Production of para-aminobenzoate by genetically engineered Corynebacterium glutamicum and non-biological formation of an N-glucosyl byproduct

Abstract

para-Aminobenzoate (PABA), a valuable chemical raw material, can be synthesized by most microorganisms. This aromatic compound is currently manufactured from petroleum-derived materials by chemical synthesis. To produce PABA from renewable resources, its production by fermentation was investigated. The evaluation of the sensitivity to PABA toxicity revealed that Corynebacterium glutamicum had better tolerance to PABA than several other microorganisms. To produce PABA from glucose, genetically engineered C. glutamicum was constructed by introducing both pabAB and pabC. The generated strain produced 20mM of PABA in a test-tube scale culture; however, during the investigation, an unidentified major byproduct was detected in the culture supernatant. Unexpectedly, the byproduct was also detected after the incubation of PABA with glucose in a buffer solution without bacterial cells. To elucidate the mechanism underlying the formation of this byproduct, PABA analogues and several kinds of sugars were mixed and analyzed. New chemical compounds were detected when incubating aniline with glucose as well as PABA with reducing sugars (mannose, xylose, or arabinose), indicating that an amino group of PABA reacted non-enzymatically with an aldehyde group of glucose. The molecular mass of the byproduct determined by LC-MS suggested that the molecule was generated from PABA and glucose with releasing a water molecule, generally known as a glycation product. Because the glycation reaction was reversible, the byproduct was easily converted to PABA by acid treatment (around pH 2-3) with HCl. Then, pab genes were screened to improve PABA production.
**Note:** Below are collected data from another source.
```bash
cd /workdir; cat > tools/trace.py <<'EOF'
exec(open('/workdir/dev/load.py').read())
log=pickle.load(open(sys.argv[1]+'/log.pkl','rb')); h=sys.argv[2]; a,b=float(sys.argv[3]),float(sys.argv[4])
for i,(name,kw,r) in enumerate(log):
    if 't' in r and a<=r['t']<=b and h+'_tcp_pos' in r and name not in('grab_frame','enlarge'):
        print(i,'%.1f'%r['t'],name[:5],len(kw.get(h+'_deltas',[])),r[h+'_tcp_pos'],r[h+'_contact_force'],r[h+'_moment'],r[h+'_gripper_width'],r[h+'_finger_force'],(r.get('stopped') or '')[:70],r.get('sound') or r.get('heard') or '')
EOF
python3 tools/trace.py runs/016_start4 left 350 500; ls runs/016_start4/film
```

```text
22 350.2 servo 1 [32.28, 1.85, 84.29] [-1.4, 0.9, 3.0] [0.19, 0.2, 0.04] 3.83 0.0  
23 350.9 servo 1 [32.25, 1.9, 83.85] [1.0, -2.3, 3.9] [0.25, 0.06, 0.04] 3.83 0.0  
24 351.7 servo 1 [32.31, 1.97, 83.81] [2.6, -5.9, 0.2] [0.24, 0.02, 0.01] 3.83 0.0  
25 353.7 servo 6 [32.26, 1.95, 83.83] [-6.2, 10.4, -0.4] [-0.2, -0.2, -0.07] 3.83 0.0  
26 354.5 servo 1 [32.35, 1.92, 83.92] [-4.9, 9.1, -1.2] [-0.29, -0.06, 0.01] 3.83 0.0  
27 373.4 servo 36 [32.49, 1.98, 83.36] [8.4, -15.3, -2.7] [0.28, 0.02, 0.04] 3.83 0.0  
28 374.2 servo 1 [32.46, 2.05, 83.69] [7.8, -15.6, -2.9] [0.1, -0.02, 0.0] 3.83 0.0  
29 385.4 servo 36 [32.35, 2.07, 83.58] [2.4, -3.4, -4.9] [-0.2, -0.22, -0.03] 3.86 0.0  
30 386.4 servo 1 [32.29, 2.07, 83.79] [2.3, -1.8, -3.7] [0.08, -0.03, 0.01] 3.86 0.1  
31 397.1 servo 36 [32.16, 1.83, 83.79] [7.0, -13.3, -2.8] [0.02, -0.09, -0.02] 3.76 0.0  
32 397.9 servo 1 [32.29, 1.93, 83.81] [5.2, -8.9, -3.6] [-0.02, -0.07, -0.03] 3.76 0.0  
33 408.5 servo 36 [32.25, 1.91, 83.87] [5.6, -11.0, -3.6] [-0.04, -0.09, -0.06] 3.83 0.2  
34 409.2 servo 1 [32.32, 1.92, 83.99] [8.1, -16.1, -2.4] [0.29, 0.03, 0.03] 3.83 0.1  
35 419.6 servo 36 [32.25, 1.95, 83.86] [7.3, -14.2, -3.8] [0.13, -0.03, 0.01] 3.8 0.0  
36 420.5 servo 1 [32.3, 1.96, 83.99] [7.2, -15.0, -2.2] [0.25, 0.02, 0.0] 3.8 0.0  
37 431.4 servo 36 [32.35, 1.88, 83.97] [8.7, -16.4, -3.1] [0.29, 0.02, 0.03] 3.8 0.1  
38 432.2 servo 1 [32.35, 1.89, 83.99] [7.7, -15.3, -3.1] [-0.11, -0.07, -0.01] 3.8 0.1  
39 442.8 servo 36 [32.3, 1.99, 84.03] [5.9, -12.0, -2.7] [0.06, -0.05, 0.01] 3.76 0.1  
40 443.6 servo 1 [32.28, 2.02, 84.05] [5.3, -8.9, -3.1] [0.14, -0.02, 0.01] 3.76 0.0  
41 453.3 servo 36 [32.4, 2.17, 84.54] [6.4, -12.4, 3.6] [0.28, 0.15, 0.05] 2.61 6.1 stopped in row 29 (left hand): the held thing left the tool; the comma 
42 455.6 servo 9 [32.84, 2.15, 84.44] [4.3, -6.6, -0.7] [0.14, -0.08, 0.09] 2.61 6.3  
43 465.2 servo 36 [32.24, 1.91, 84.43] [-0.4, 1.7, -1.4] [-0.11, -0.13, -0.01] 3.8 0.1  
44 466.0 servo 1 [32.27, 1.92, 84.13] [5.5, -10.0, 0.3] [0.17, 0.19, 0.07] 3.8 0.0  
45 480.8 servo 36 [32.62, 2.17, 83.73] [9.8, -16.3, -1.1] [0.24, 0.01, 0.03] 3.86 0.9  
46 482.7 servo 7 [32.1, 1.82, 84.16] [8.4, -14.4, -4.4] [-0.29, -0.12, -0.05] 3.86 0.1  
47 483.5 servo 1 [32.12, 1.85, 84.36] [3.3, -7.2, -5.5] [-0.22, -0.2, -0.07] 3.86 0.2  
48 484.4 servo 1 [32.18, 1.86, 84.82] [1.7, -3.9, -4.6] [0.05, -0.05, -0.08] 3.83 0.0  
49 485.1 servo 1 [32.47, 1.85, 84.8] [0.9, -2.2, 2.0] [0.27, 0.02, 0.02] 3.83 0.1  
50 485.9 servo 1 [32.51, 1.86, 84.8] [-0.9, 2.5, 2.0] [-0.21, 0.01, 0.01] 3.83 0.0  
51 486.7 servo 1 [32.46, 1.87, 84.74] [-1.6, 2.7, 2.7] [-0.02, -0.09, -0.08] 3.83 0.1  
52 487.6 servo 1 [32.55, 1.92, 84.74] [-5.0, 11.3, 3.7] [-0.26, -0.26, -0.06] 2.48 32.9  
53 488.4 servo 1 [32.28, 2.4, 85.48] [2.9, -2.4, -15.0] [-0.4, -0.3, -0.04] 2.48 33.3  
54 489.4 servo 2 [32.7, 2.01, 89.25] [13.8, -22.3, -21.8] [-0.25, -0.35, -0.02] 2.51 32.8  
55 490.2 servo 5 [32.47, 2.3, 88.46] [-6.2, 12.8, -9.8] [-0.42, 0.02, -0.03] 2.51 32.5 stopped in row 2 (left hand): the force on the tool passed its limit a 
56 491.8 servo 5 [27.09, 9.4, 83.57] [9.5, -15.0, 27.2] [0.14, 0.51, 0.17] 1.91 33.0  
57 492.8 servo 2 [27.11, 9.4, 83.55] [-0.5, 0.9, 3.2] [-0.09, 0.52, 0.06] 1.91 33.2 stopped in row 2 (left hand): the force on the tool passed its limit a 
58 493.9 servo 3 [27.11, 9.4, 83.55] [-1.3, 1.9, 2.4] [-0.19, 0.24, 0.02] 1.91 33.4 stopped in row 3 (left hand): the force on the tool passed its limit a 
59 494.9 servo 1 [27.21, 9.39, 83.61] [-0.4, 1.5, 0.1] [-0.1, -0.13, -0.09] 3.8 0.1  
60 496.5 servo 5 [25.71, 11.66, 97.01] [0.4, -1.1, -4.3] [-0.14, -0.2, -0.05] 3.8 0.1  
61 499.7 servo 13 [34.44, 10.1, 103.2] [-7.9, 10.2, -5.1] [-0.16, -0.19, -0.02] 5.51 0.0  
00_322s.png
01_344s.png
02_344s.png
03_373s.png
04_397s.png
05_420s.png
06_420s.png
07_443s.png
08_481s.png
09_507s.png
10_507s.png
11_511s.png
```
The highest PABA concentration was achieved by a strain expressing the pabAB of Corynebacterium callunae and a strain expressing the pabC of Xenorhabdus bovienii, respectively. A plasmid harboring both the pabAB of C. callunae and the pabC of X. bovienii, the best gene combination, was introduced into a strain overexpressing the genes of the shikimate pathway. The resultant strain produced 45mM of PABA in a test-tube scale culture. Under a fermenter-controlled condition, the strain produced up to 314mM (43g/L) of PABA at 48h, with a 20% yield. To our knowledge, this is the highest concentration of PABA produced by a genetically modified microorganism ever reported.